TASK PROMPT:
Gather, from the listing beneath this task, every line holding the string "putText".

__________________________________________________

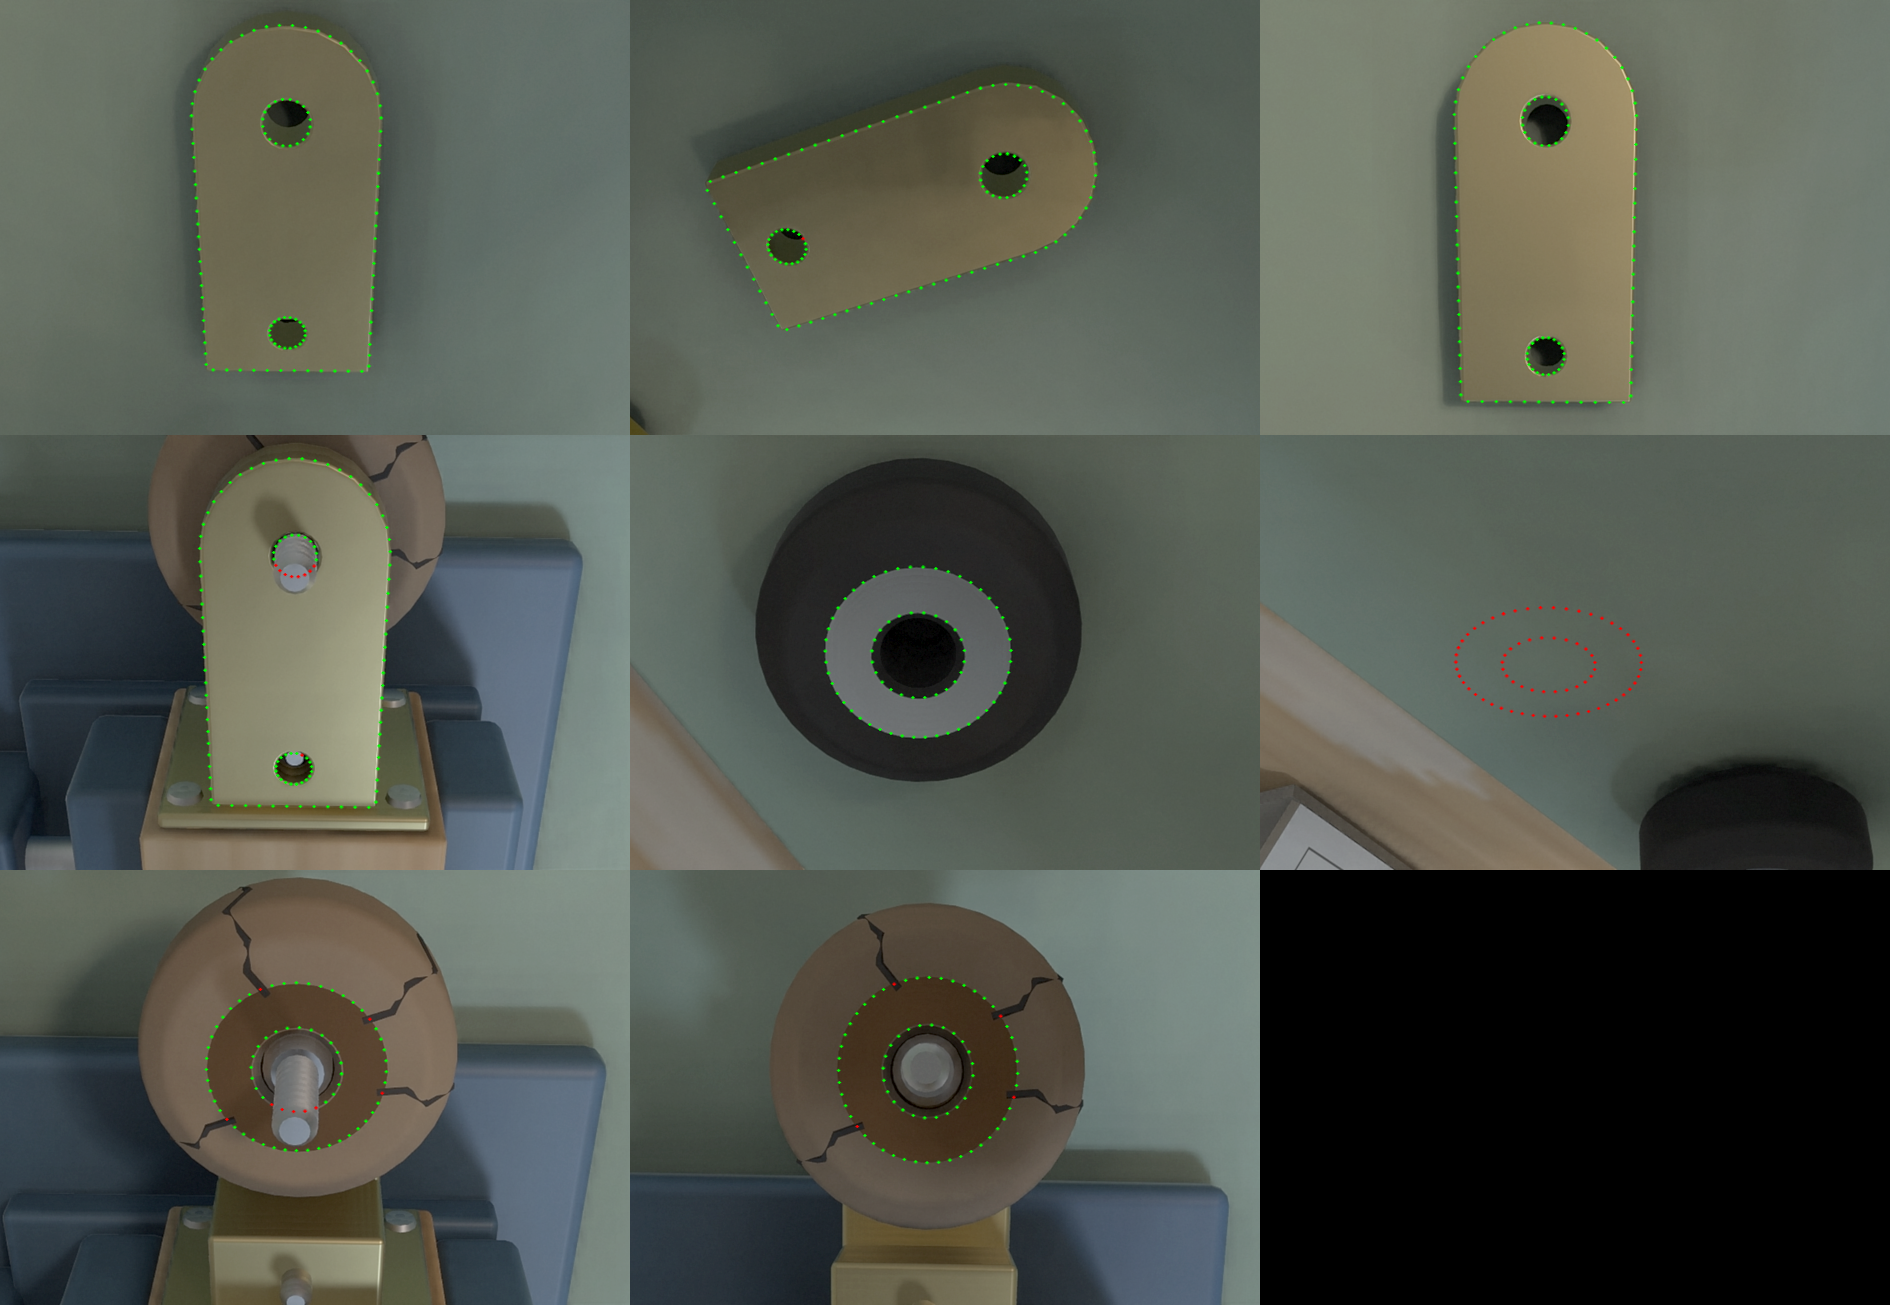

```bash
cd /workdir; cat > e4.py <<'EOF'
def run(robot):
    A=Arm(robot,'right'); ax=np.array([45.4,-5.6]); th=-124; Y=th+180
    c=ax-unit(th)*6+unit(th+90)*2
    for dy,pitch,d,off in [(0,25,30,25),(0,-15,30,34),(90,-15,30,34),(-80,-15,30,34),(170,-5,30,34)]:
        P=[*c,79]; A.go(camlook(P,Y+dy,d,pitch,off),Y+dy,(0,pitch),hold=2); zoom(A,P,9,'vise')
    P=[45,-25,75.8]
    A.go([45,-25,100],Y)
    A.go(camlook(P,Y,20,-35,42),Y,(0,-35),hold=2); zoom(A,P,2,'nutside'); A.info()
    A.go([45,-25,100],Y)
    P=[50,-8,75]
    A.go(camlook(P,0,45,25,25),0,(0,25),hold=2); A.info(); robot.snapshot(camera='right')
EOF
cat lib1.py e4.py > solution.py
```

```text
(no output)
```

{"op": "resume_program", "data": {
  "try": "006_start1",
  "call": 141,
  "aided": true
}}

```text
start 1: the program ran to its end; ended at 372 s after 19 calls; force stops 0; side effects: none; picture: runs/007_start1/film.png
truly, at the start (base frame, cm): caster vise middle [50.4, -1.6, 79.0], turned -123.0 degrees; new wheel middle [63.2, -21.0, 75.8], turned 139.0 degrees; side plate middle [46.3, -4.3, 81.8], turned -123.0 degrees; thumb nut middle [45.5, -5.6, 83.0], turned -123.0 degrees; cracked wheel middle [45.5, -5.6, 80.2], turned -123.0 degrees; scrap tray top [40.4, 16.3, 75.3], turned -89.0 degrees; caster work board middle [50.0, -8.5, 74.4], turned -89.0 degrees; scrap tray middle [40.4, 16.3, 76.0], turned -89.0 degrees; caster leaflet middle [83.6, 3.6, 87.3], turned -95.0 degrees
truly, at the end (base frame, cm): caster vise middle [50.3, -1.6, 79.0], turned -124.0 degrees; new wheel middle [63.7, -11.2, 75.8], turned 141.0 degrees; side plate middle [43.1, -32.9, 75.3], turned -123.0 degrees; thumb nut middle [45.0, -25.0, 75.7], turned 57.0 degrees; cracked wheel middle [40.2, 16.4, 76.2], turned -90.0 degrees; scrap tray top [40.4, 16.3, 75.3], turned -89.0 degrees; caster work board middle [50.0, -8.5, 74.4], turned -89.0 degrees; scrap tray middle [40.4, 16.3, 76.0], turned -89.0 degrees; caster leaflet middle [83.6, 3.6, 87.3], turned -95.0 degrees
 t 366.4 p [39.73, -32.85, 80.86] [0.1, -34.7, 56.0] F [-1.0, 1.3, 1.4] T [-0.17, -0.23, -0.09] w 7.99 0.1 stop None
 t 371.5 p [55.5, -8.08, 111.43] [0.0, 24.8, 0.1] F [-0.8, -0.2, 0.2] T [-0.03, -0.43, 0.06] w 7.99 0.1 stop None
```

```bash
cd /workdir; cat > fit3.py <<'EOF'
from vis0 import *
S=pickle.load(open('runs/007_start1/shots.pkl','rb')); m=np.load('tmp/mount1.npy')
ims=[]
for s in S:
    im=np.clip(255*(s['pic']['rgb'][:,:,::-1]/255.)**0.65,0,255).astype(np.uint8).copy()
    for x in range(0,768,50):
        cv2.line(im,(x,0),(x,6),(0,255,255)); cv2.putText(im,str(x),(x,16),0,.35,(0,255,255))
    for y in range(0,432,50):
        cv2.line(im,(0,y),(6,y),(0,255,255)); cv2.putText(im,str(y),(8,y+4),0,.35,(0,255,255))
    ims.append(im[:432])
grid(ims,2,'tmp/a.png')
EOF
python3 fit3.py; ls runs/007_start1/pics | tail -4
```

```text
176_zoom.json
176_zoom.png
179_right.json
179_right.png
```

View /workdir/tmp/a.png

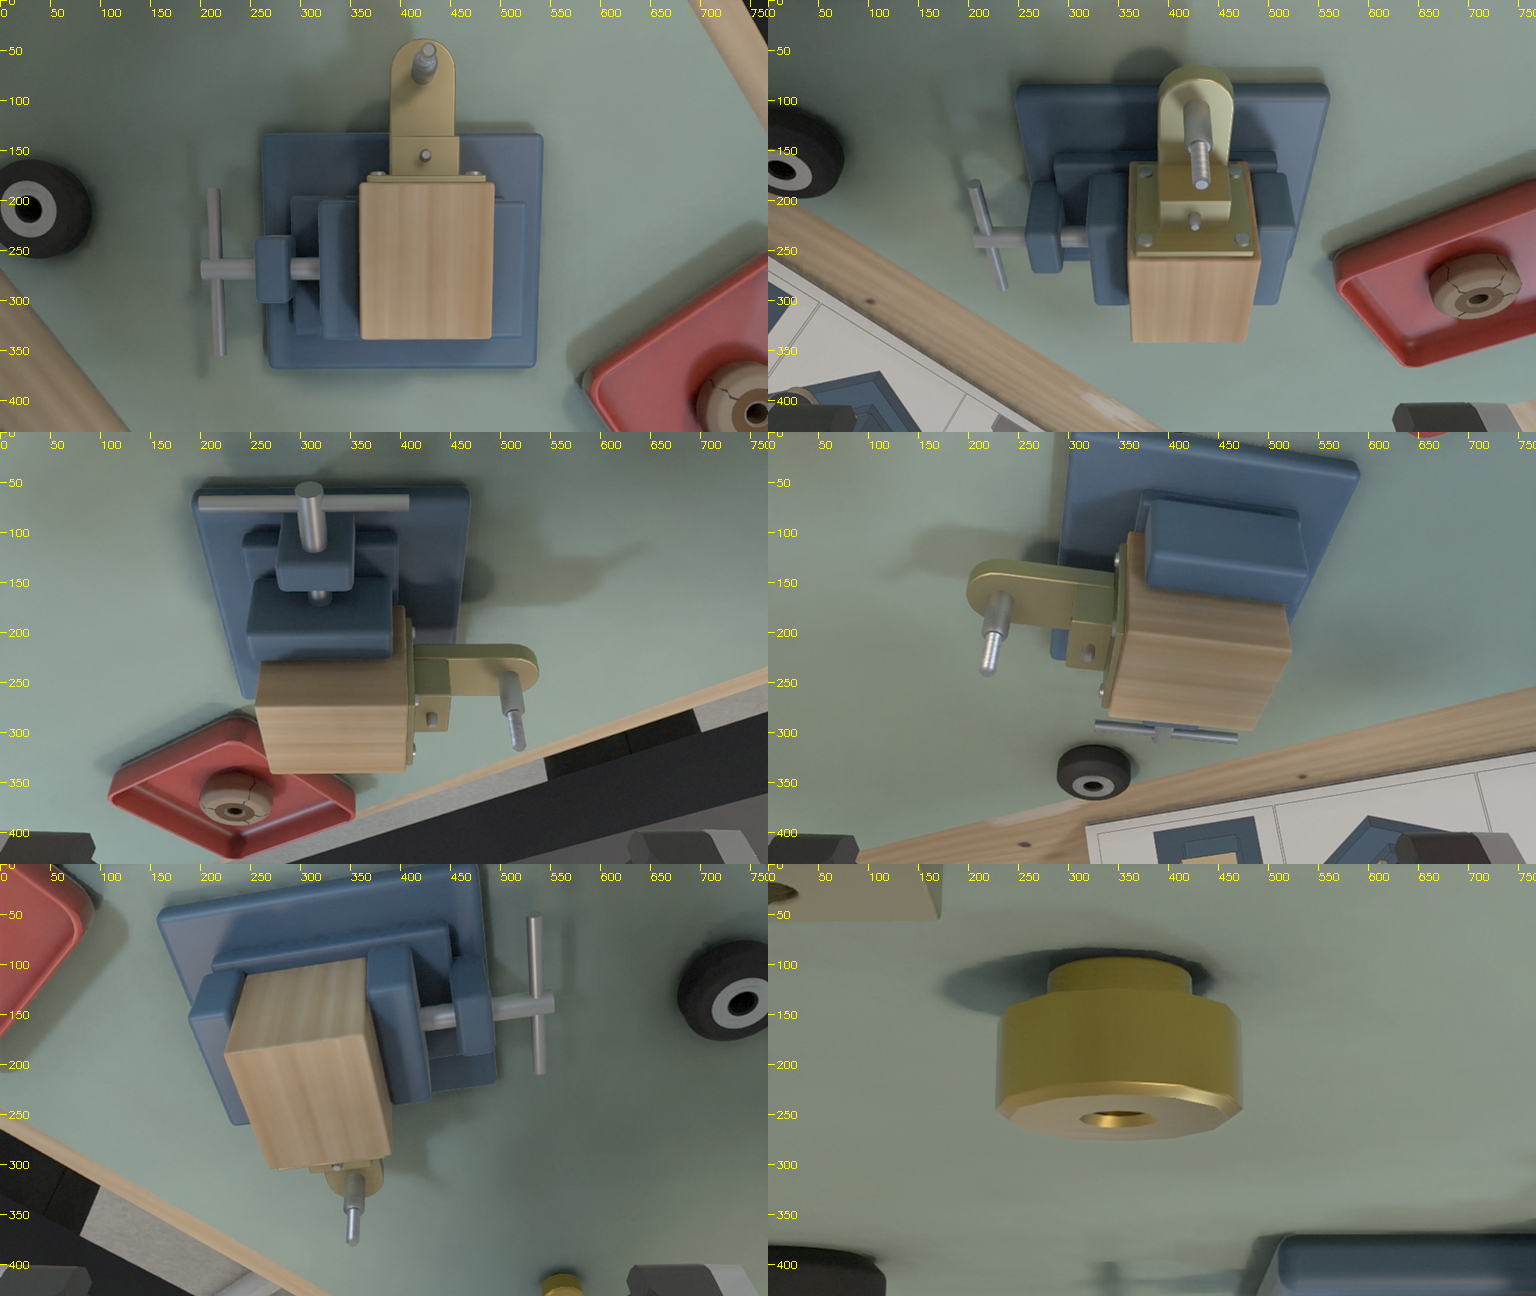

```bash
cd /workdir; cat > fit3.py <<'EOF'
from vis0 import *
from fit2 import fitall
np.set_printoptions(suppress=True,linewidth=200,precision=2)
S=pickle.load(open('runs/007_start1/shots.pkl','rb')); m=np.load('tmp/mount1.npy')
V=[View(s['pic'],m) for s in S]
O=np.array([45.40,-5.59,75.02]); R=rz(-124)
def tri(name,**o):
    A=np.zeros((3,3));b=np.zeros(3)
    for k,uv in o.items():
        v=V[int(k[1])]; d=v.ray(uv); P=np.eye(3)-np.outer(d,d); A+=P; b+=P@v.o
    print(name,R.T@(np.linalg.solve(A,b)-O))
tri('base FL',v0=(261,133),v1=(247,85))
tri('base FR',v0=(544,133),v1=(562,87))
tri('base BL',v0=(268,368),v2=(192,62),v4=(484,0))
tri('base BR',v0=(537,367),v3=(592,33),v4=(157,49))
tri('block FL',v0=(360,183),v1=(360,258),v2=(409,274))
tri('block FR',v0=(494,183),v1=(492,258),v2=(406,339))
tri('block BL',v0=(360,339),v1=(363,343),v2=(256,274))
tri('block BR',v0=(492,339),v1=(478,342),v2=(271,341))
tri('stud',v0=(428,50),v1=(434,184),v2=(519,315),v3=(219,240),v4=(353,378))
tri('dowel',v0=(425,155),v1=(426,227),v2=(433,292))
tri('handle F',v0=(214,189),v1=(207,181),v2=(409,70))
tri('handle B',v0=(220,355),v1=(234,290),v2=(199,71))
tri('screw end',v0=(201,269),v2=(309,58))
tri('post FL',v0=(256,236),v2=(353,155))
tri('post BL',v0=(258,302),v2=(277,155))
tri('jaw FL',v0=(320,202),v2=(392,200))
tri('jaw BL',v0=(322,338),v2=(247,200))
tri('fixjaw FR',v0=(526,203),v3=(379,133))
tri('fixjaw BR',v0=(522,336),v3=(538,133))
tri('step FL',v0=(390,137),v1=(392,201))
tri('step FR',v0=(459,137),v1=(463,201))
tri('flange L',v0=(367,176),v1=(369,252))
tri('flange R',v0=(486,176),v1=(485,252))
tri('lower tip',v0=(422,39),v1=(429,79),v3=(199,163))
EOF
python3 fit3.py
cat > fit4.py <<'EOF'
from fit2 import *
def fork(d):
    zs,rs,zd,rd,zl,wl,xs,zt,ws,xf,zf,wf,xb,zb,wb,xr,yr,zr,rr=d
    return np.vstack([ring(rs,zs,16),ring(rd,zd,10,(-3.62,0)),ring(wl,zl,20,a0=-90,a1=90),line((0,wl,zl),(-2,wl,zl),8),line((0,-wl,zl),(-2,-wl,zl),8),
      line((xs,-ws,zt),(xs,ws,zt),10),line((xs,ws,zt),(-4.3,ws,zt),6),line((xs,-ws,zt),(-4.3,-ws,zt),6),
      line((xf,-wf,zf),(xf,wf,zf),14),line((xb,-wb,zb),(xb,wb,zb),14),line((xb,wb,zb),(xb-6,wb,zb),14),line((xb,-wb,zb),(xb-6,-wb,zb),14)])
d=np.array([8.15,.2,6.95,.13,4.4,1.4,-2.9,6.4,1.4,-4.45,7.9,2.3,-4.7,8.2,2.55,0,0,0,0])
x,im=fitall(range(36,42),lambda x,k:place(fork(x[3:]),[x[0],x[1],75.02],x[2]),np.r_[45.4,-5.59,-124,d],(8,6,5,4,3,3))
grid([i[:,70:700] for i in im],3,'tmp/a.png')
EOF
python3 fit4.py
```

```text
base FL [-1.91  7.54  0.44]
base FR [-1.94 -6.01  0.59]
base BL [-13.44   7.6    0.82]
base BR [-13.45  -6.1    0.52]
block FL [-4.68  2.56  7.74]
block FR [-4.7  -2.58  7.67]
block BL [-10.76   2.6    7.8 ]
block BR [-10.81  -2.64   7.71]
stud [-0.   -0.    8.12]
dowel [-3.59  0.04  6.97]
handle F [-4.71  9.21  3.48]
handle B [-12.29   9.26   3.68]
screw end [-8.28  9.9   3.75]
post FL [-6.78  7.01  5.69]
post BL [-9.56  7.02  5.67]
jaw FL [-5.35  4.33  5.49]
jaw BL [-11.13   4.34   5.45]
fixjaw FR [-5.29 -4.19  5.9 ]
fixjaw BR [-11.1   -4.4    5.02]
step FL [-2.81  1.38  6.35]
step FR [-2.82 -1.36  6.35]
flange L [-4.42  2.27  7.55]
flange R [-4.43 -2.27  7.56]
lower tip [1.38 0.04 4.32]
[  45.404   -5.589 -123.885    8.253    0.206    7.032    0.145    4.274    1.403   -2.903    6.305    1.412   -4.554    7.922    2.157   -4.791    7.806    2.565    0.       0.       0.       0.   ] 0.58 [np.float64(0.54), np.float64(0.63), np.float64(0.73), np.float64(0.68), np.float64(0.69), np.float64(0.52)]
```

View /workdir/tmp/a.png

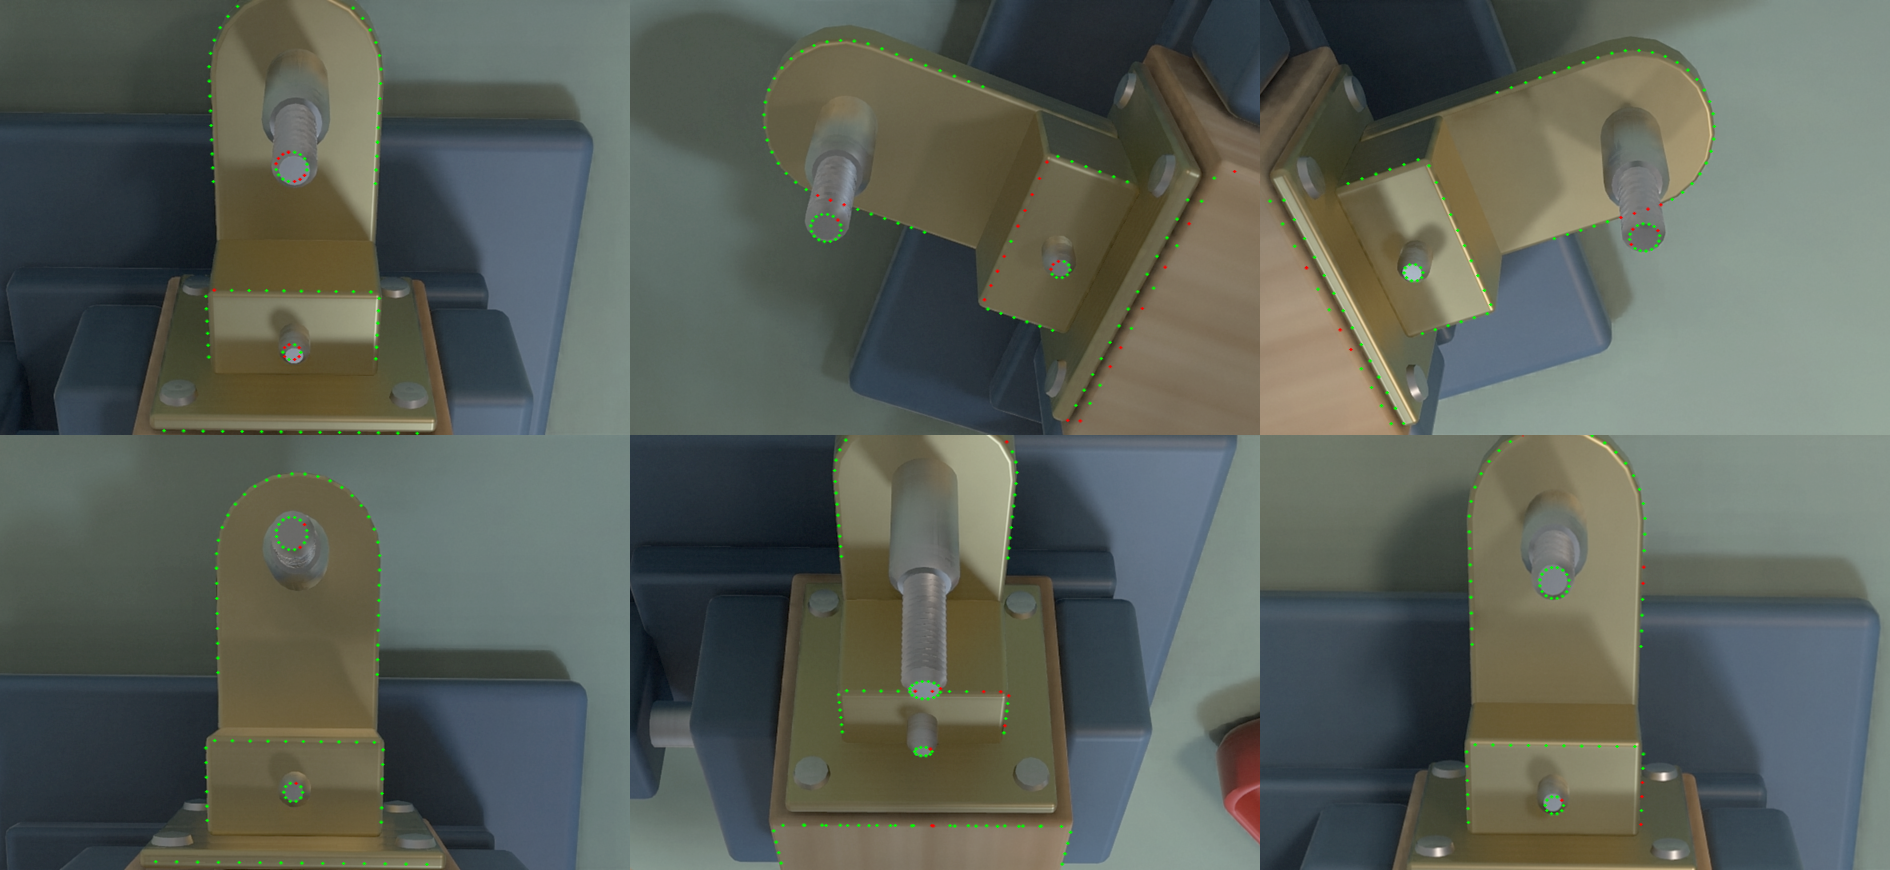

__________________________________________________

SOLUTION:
        cv2.line(im,(x,0),(x,6),(0,255,255)); cv2.putText(im,str(x),(x,16),0,.35,(0,255,255))
        cv2.line(im,(0,y),(6,y),(0,255,255)); cv2.putText(im,str(y),(8,y+4),0,.35,(0,255,255))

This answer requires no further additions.